MR. J. D. GRIGGS (instructed by Messrs. Alms & Young, Solicitors, Taunton, Somerset) appeared on behalf of the Respondent.
The plaintiff was born on the 12th November 1961, so she is still an infant, 16 years old. She will not cease to be under the disability of infancy until the 12th November 1979. On the 21 May 1964 she suffered brain damage when, walking with her mother along a footpath in Ilchester, Somerset, she was struck by the defendant's motor car. Unfortunately, her injuries were so serious that she may never be able to live a normal independent life.

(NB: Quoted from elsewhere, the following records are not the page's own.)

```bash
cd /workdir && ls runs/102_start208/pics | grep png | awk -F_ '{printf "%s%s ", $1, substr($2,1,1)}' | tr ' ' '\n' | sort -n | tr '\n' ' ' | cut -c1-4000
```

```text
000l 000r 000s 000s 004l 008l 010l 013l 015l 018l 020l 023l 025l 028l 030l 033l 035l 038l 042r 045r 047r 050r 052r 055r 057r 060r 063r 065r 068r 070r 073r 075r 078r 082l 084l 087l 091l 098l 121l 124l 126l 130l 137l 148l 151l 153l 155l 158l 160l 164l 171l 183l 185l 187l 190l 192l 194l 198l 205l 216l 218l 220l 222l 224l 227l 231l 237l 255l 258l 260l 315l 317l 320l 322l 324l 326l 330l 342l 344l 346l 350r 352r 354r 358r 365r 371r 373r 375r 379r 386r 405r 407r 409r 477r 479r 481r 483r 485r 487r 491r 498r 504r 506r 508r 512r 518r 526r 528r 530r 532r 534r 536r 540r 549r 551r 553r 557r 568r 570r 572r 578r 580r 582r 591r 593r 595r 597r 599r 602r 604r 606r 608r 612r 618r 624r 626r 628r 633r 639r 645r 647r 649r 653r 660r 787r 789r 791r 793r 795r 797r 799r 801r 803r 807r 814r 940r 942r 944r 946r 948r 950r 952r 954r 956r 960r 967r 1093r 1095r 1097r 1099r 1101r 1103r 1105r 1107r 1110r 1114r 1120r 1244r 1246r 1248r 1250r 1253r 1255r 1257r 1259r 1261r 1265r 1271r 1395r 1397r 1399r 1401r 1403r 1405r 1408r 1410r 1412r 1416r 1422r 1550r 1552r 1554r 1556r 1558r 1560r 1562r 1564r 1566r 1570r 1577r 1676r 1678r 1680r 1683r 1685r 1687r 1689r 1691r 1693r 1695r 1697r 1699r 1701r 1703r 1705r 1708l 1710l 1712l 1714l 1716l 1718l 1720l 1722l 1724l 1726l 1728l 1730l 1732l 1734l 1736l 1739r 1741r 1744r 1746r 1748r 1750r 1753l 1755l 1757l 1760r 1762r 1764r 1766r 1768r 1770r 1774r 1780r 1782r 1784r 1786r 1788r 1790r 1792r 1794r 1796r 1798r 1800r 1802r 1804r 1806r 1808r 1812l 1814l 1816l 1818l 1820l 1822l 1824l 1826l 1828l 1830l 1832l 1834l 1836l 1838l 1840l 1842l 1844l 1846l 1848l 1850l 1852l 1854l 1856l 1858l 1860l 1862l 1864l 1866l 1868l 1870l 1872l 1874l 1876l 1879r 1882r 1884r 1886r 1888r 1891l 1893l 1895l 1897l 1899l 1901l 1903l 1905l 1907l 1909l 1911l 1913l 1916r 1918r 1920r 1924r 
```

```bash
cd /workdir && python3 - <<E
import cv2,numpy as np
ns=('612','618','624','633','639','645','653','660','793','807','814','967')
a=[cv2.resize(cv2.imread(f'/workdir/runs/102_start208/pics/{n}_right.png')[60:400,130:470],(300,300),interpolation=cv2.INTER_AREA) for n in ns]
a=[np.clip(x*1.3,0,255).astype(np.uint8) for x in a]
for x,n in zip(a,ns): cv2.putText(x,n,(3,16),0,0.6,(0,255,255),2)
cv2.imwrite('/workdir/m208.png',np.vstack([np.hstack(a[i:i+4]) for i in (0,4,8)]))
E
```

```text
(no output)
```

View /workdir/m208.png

On 3 May 1967 a writ was issued by her father and next friend claiming damages for negligence in respect of her injuries. It was served on 20th April 1968. But it was not until the 19th July 1977 that the second firm of solicitors to act for her and her father gave notice of intention to proceed with the action and not until 19th August 1977 that the statement of claim in the action was served. Understandably, its service was followed on the 22nd September 1977 by a summons to dismiss the action for want of prosecution. Understandably also, the Yeovil District Registrar dismissed the action on 8th November 1977 and Mr. Justice Dunn on the 27th January 1978 dismissed an appeal from his decision. But the learned judge gave leave to appeal, and that too is understandable when it is appreciated that what is in question here is the relationship between Birkett v. James (1977) 3 Weekly Law Reports 38 and the Limitation Act 1975, a relationship which has been considered by this Court in Biss v. Lambeth etc. Health Authority (1978) 1 Weekly Law Reports 38, and, in particular the impact of the earlier case on section 2 of that Act, which appears not yet to have been considered in any reported case. In other words, can the infant plaintiff bring another action if this action is dismissed, and, if she can, is that a conclusive reason why this action should not be dismissed?

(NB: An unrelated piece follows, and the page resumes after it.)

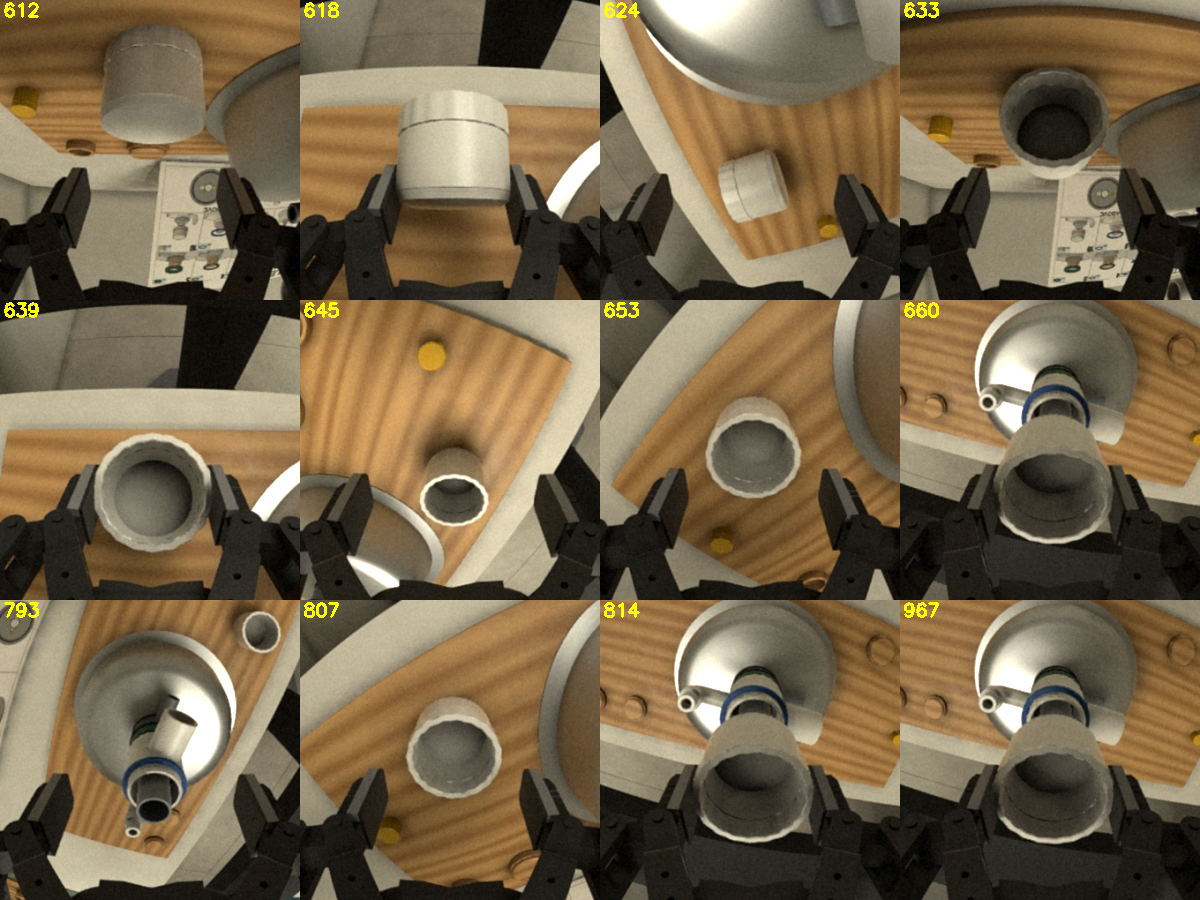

Section 22 of the Limitation Act 1939 as amended by sections 2(2) and 8(2) of the Law Reform (Limitation of Actions etc.) Act 1954 provided:"If on the date when any right of action accrued for which a period of limitation is prescribed by this Act, the person to whom it accrued was under a disability, the action may be brought at any time before the expiration of six years … from the date when the person ceased to be under a disability or died, whichever event first occurred, notwithstanding that the period of limitation has expired:" (I omit the proviso to section (1).) "(2) In the case of actions for damages for negligence, nuisance or breach of duty (whether the duty exists by virtue of a contract or of provision made by or under a statute or independently of any contract or any such provision) where the damages claimed by the plaintiff for the negligence, nuisance or breach of duty consist of or include damages in respect of personal injuries to any person,- (a) the preceding provisions of this section shall have effect as if for the words "six years" there were substituted the words "three years"; and (b) this section shall not apply unless the plaintiff proves that the person under the disability was not, at the time when the right of, action accrued to him, in the custody of a parent."
The District Registrar dismissed the action on the ground that the plaintiff would not be able to prove that she was not in the custody of a parent at the time of the accident. But he, admittedly, erred because that last provision has been repealed by section 2(2), section 4(5) and Schedule 2 of the Act of 1975. I am not surprised that the Registrar, having seen that this restraint upon extending an infant's period of limitation survived its 1954 transplant from sub-section (1) to subsection (2) of section 22 of the Act of 1939, missed its removal from what was left of the section in the course of the bewilderingly complicated treatment applied to the Act of 1939 by the legislative surgery of 1975. The judge did not fall into that error. He was asked by counsel for the defendants to apply by analogy the reasoning of Lord Denning, Master of the Rolls, in Biss's case, thenonly reported in The Times newspaper, and did so in the following sentences taken from an agreed note, not approved by the Judge, of his judgment:-
"There are various considerations which have been taken into account by the court in exercising the discretion authoritatively laid down in the case of Birkett v. James but in my judgment I accept the approach of the Master of the Rolls that the House of Lords was directing its attention to the case where there was a specific limitation by the 1975 Act.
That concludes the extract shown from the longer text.